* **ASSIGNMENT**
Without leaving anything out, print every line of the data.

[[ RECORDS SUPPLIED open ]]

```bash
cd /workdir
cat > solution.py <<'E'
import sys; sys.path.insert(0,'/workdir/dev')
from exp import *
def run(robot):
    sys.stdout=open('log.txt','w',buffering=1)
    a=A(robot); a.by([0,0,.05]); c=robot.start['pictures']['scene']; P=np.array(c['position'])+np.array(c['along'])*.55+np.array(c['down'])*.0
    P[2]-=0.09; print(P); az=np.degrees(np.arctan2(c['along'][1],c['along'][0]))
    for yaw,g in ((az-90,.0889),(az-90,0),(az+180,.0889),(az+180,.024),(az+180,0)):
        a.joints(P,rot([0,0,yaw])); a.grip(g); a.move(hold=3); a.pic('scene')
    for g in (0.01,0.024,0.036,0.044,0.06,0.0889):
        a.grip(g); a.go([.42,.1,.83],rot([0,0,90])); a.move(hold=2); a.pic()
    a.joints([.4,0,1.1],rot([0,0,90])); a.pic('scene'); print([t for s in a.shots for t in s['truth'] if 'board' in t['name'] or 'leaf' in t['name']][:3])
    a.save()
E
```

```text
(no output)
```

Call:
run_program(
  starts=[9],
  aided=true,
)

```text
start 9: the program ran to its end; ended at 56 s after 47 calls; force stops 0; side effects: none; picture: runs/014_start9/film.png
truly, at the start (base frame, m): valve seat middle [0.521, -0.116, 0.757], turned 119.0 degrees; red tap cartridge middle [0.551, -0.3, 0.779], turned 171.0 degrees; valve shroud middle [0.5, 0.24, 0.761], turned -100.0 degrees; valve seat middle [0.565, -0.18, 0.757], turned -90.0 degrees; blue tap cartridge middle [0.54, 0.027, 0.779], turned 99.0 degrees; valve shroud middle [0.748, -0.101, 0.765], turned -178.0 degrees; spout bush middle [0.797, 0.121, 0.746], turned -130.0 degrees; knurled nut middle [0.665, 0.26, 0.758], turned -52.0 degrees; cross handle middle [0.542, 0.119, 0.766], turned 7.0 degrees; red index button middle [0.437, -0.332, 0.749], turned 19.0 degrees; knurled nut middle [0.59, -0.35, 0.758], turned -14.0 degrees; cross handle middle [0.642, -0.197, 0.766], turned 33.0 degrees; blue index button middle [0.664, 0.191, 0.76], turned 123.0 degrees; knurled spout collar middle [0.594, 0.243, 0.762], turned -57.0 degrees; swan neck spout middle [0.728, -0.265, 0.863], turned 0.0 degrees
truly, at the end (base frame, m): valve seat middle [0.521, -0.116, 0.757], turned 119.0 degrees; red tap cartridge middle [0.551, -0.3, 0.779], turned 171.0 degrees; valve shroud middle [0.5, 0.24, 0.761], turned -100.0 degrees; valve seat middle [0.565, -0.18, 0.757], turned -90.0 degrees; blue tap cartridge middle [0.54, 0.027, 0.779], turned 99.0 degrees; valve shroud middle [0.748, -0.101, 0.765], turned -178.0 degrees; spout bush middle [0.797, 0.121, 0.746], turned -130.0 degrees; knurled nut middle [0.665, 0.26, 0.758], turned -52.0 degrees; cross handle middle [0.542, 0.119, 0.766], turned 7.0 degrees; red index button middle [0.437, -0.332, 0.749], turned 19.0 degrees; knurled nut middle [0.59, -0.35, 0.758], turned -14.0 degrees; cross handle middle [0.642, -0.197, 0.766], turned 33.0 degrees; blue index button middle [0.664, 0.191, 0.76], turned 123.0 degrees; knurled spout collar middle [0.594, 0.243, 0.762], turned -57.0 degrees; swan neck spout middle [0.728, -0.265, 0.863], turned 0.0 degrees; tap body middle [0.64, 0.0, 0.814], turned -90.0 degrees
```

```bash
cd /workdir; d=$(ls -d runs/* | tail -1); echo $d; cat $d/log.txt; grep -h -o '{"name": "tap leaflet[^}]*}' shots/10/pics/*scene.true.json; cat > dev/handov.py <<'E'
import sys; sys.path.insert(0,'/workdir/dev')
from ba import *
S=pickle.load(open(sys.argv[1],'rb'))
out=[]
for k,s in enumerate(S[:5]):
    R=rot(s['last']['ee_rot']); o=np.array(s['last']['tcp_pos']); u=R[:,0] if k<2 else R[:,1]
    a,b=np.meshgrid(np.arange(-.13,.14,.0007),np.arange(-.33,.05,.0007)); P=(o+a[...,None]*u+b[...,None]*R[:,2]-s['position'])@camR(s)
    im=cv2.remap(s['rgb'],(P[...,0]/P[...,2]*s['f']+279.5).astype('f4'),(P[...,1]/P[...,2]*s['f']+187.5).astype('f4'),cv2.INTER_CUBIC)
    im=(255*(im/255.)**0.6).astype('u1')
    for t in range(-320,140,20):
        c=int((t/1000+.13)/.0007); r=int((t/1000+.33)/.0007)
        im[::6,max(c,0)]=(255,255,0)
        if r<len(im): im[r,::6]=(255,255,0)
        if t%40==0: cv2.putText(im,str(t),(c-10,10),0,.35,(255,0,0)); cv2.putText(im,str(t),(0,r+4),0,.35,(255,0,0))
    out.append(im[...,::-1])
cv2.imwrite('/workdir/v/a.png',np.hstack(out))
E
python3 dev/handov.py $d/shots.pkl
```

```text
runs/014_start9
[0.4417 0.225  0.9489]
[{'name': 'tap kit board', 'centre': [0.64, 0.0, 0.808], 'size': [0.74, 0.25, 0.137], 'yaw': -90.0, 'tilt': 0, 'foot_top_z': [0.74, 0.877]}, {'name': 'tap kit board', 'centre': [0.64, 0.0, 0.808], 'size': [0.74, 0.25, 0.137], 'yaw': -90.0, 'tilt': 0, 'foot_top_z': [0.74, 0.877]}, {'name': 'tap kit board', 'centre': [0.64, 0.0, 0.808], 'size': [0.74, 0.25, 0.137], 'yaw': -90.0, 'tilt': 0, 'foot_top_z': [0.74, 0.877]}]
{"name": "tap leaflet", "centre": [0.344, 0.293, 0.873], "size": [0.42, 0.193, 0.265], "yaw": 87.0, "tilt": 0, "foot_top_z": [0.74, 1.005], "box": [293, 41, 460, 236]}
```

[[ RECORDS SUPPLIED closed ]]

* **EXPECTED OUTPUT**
```bash
cd /workdir
cat > solution.py <<'E'
import sys; sys.path.insert(0,'/workdir/dev')
from exp import *
def run(robot):
    sys.stdout=open('log.txt','w',buffering=1)
    a=A(robot); a.by([0,0,.05]); c=robot.start['pictures']['scene']; P=np.array(c['position'])+np.array(c['along'])*.55+np.array(c['down'])*.0
    P[2]-=0.09; print(P); az=np.degrees(np.arctan2(c['along'][1],c['along'][0]))
    for yaw,g in ((az-90,.0889),(az-90,0),(az+180,.0889),(az+180,.024),(az+180,0)):
        a.joints(P,rot([0,0,yaw])); a.grip(g); a.move(hold=3); a.pic('scene')
    for g in (0.01,0.024,0.036,0.044,0.06,0.0889):
        a.grip(g); a.go([.42,.1,.83],rot([0,0,90])); a.move(hold=2); a.pic()
    a.joints([.4,0,1.1],rot([0,0,90])); a.pic('scene'); print([t for s in a.shots for t in s['truth'] if 'board' in t['name'] or 'leaf' in t['name']][:3])
    a.save()
E
```

```text
(no output)
```

Call:
run_program(
  starts=[9],
  aided=true,
)

```text
start 9: the program ran to its end; ended at 56 s after 47 calls; force stops 0; side effects: none; picture: runs/014_start9/film.png
truly, at the start (base frame, m): valve seat middle [0.521, -0.116, 0.757], turned 119.0 degrees; red tap cartridge middle [0.551, -0.3, 0.779], turned 171.0 degrees; valve shroud middle [0.5, 0.24, 0.761], turned -100.0 degrees; valve seat middle [0.565, -0.18, 0.757], turned -90.0 degrees; blue tap cartridge middle [0.54, 0.027, 0.779], turned 99.0 degrees; valve shroud middle [0.748, -0.101, 0.765], turned -178.0 degrees; spout bush middle [0.797, 0.121, 0.746], turned -130.0 degrees; knurled nut middle [0.665, 0.26, 0.758], turned -52.0 degrees; cross handle middle [0.542, 0.119, 0.766], turned 7.0 degrees; red index button middle [0.437, -0.332, 0.749], turned 19.0 degrees; knurled nut middle [0.59, -0.35, 0.758], turned -14.0 degrees; cross handle middle [0.642, -0.197, 0.766], turned 33.0 degrees; blue index button middle [0.664, 0.191, 0.76], turned 123.0 degrees; knurled spout collar middle [0.594, 0.243, 0.762], turned -57.0 degrees; swan neck spout middle [0.728, -0.265, 0.863], turned 0.0 degrees
truly, at the end (base frame, m): valve seat middle [0.521, -0.116, 0.757], turned 119.0 degrees; red tap cartridge middle [0.551, -0.3, 0.779], turned 171.0 degrees; valve shroud middle [0.5, 0.24, 0.761], turned -100.0 degrees; valve seat middle [0.565, -0.18, 0.757], turned -90.0 degrees; blue tap cartridge middle [0.54, 0.027, 0.779], turned 99.0 degrees; valve shroud middle [0.748, -0.101, 0.765], turned -178.0 degrees; spout bush middle [0.797, 0.121, 0.746], turned -130.0 degrees; knurled nut middle [0.665, 0.26, 0.758], turned -52.0 degrees; cross handle middle [0.542, 0.119, 0.766], turned 7.0 degrees; red index button middle [0.437, -0.332, 0.749], turned 19.0 degrees; knurled nut middle [0.59, -0.35, 0.758], turned -14.0 degrees; cross handle middle [0.642, -0.197, 0.766], turned 33.0 degrees; blue index button middle [0.664, 0.191, 0.76], turned 123.0 degrees; knurled spout collar middle [0.594, 0.243, 0.762], turned -57.0 degrees; swan neck spout middle [0.728, -0.265, 0.863], turned 0.0 degrees; tap body middle [0.64, 0.0, 0.814], turned -90.0 degrees
```

```bash
cd /workdir; d=$(ls -d runs/* | tail -1); echo $d; cat $d/log.txt; grep -h -o '{"name": "tap leaflet[^}]*}' shots/10/pics/*scene.true.json; cat > dev/handov.py <<'E'
import sys; sys.path.insert(0,'/workdir/dev')
from ba import *
S=pickle.load(open(sys.argv[1],'rb'))
out=[]
for k,s in enumerate(S[:5]):
    R=rot(s['last']['ee_rot']); o=np.array(s['last']['tcp_pos']); u=R[:,0] if k<2 else R[:,1]
    a,b=np.meshgrid(np.arange(-.13,.14,.0007),np.arange(-.33,.05,.0007)); P=(o+a[...,None]*u+b[...,None]*R[:,2]-s['position'])@camR(s)
    im=cv2.remap(s['rgb'],(P[...,0]/P[...,2]*s['f']+279.5).astype('f4'),(P[...,1]/P[...,2]*s['f']+187.5).astype('f4'),cv2.INTER_CUBIC)
    im=(255*(im/255.)**0.6).astype('u1')
    for t in range(-320,140,20):
        c=int((t/1000+.13)/.0007); r=int((t/1000+.33)/.0007)
        im[::6,max(c,0)]=(255,255,0)
        if r<len(im): im[r,::6]=(255,255,0)
        if t%40==0: cv2.putText(im,str(t),(c-10,10),0,.35,(255,0,0)); cv2.putText(im,str(t),(0,r+4),0,.35,(255,0,0))
    out.append(im[...,::-1])
cv2.imwrite('/workdir/v/a.png',np.hstack(out))
E
python3 dev/handov.py $d/shots.pkl
```

```text
runs/014_start9
[0.4417 0.225  0.9489]
[{'name': 'tap kit board', 'centre': [0.64, 0.0, 0.808], 'size': [0.74, 0.25, 0.137], 'yaw': -90.0, 'tilt': 0, 'foot_top_z': [0.74, 0.877]}, {'name': 'tap kit board', 'centre': [0.64, 0.0, 0.808], 'size': [0.74, 0.25, 0.137], 'yaw': -90.0, 'tilt': 0, 'foot_top_z': [0.74, 0.877]}, {'name': 'tap kit board', 'centre': [0.64, 0.0, 0.808], 'size': [0.74, 0.25, 0.137], 'yaw': -90.0, 'tilt': 0, 'foot_top_z': [0.74, 0.877]}]
{"name": "tap leaflet", "centre": [0.344, 0.293, 0.873], "size": [0.42, 0.193, 0.265], "yaw": 87.0, "tilt": 0, "foot_top_z": [0.74, 1.005], "box": [293, 41, 460, 236]}
```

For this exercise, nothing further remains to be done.